Phase diagram and large deviations in the free-energy of mean-field spin-glasses

TL;DR

This paper analyzes the large deviations in the free energy of the Sherrington-Kirkpatrick spin-glass model by computing the phase diagram of a key function, confirming scaling laws, and providing exact expressions that match numerical data.

Contribution

It provides a detailed phase diagram of the large deviations function and confirms the $O(n^5)$ scaling at all orders using a hierarchical ansatz.

Findings

Confirmed $O(n^5)$ scaling at all orders

Derived exact expression for the coefficient in terms of $q(x)$

Achieved quantitative agreement with numerical data at zero temperature

Abstract

We consider the probability distribution of large deviations in the spin-glass free energy for the Sherrington-Kirkpatrick mean field model, i.e. the exponentially small probability of finding a system with intensive free energy smaller than the most likely one.
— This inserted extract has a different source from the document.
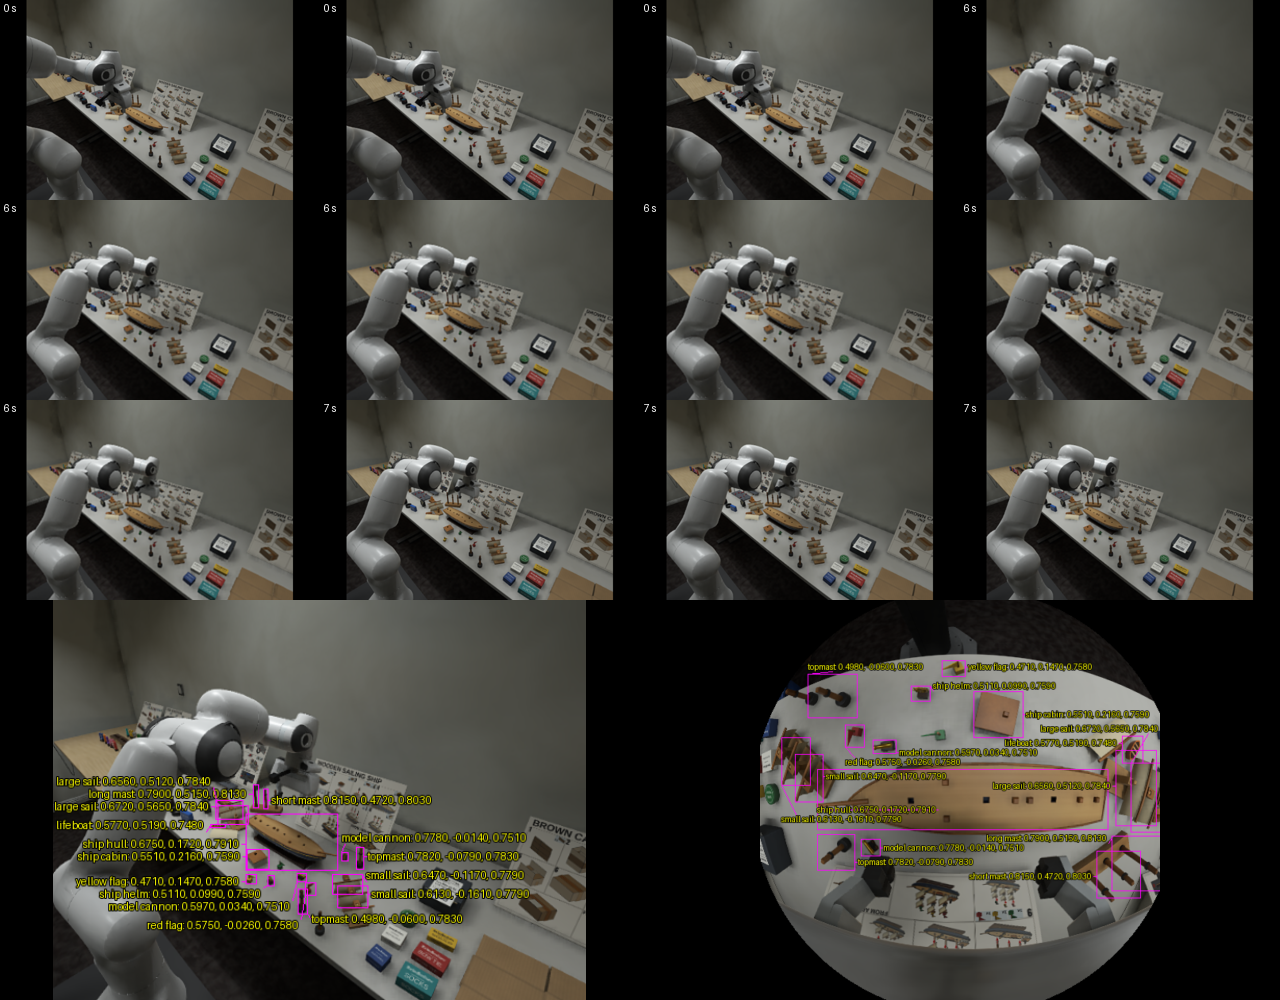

This result is obtained by computing $\Phi(n,T)=T \bar{Z^n}/ n$, i.e. the average value of the partition function to the power $n$ as a function of $n$. We study in full details the phase diagram of $\Phi(n,T)$ in the $(n,T)$ plane computing in particular the stability of the replica-symmetric solution. At low temperatures we compute $\Phi(n,T)$ in series of $n$ and $\tau=T_c-T$ at high orders using the standard hierarchical ansatz and confirm earlier findings on the $O(n^5)$ scaling. We prove that the $O(n^5)$ scaling is valid at all orders and obtain an exact expression for the coefficient in term of the function $q(x)$. Resumming the series we obtain the large deviations probability at all temperatures. At zero temperature the analytical prediction displays a remarkable quantitative agreement with the numerical data. A similar computation for the simpler spherical model is also performed and the connection between large and small deviations is discussed.